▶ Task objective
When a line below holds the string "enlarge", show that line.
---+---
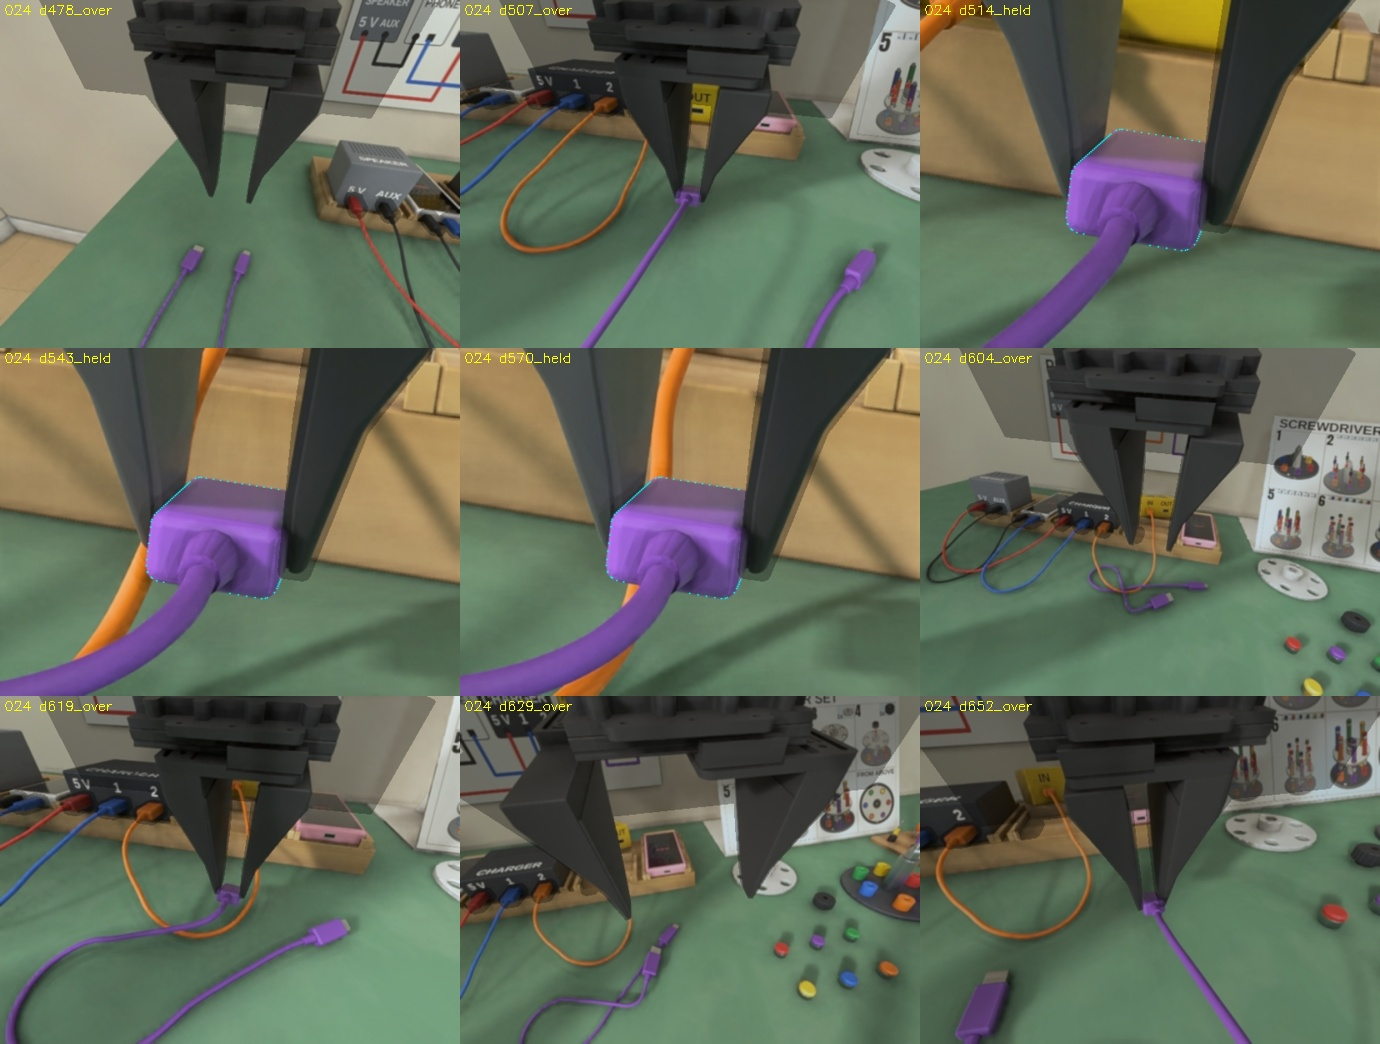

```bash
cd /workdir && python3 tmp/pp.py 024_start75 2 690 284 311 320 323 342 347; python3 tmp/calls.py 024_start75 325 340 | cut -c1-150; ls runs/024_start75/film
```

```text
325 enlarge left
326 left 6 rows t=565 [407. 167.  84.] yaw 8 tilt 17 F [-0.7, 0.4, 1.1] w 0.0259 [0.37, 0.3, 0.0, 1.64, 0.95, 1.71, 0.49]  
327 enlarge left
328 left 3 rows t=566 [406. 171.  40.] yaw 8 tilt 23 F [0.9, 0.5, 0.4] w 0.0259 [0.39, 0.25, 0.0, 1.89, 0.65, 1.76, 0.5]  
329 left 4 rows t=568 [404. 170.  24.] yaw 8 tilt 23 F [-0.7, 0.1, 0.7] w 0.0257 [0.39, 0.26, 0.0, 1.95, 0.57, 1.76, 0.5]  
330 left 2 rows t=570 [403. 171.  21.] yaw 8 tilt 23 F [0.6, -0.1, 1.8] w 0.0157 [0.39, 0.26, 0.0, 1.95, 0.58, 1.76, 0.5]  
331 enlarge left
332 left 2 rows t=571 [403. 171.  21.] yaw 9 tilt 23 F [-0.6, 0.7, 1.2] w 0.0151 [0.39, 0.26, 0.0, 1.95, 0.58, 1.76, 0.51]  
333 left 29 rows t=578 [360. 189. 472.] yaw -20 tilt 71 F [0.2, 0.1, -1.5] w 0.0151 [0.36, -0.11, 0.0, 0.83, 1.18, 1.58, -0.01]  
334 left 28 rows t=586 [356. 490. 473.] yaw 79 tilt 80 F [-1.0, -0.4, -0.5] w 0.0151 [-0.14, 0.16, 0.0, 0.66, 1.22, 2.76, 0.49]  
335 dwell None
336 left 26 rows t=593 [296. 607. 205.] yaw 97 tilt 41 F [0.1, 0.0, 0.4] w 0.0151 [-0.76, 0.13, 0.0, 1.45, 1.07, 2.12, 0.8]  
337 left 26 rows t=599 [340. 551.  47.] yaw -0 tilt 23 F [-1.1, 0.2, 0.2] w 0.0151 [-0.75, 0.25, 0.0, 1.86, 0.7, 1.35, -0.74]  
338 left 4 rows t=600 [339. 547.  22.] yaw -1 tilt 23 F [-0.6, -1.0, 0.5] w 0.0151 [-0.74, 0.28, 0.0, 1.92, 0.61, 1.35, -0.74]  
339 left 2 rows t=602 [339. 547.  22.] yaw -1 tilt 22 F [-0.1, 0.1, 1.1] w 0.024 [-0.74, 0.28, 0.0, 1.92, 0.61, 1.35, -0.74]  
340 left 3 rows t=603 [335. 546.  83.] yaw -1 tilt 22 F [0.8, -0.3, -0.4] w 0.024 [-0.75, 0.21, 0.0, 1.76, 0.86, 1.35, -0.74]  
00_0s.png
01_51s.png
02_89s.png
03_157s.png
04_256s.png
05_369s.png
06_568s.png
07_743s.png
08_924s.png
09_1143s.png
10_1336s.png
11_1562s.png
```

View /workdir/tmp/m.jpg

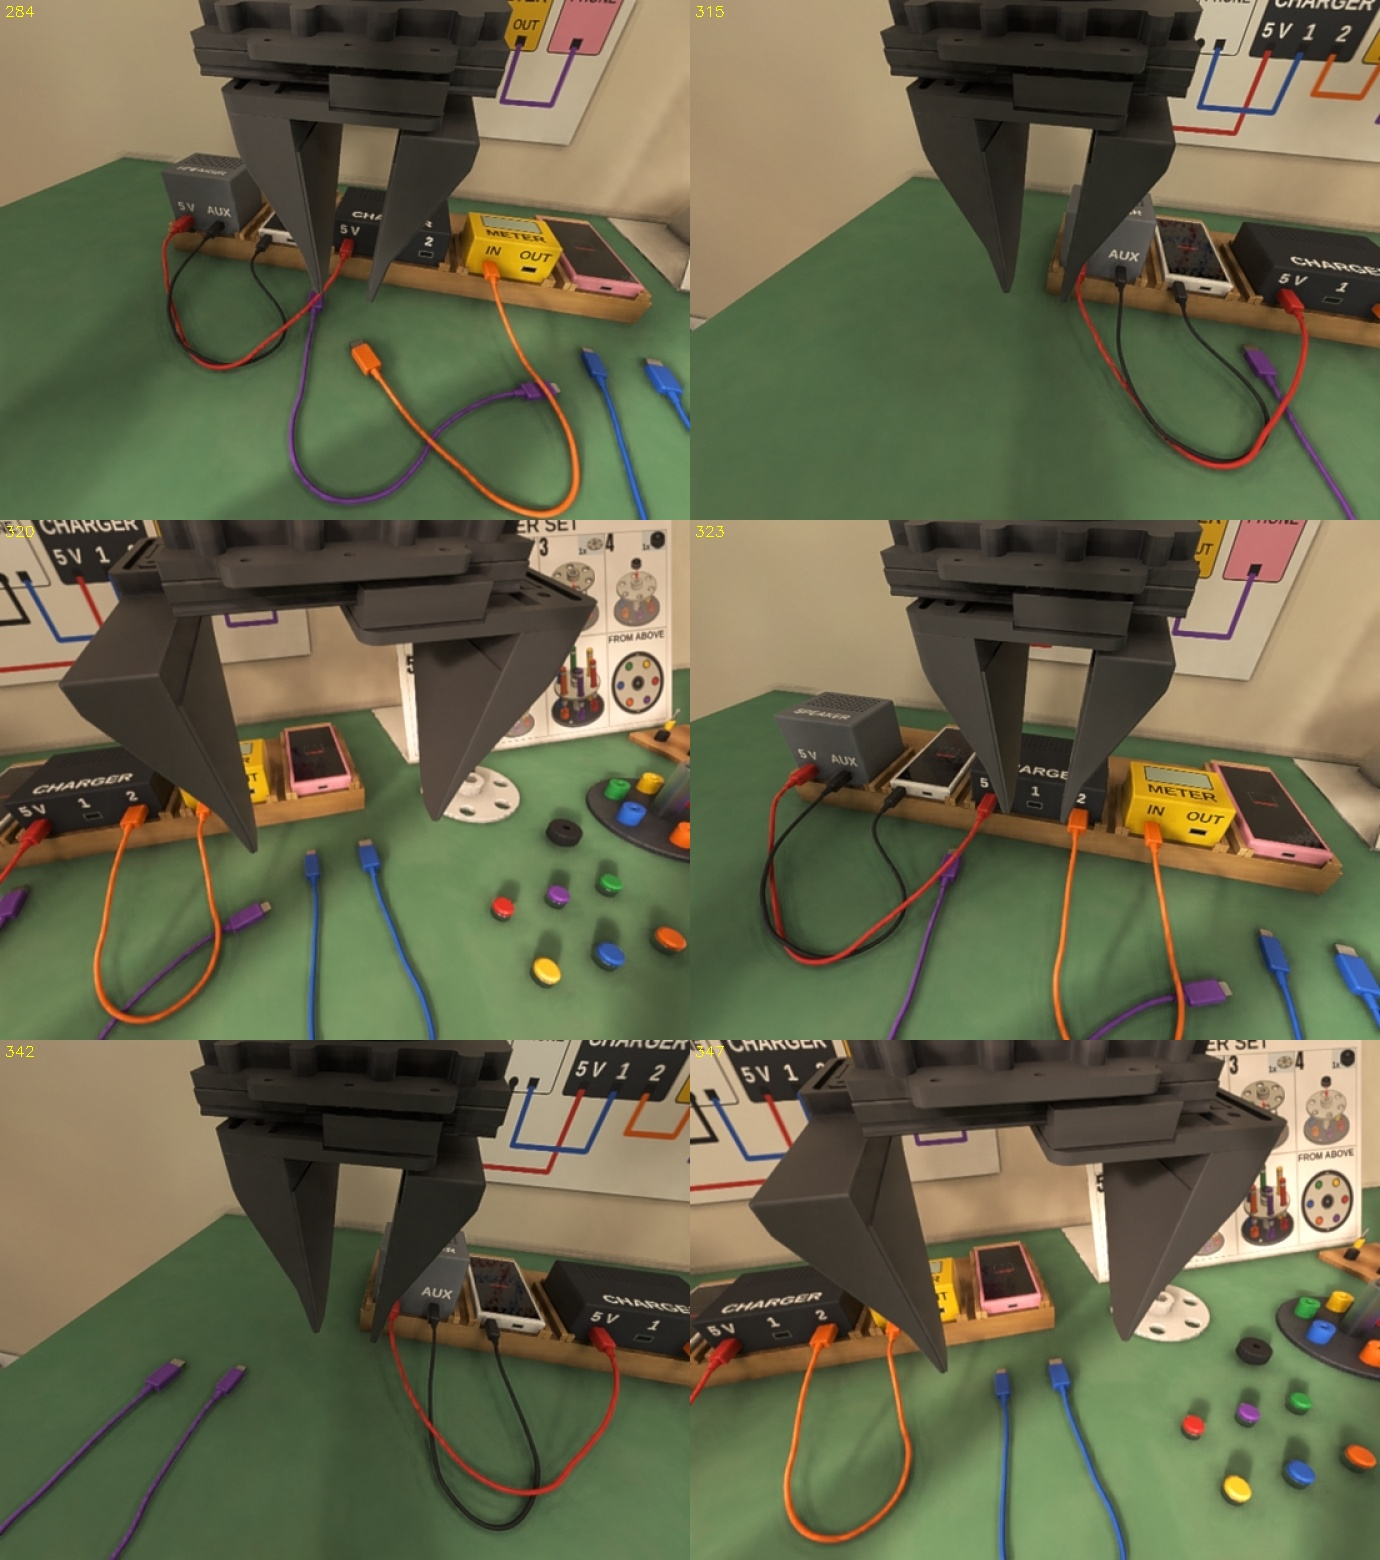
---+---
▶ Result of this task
325 enlarge left
327 enlarge left
331 enlarge left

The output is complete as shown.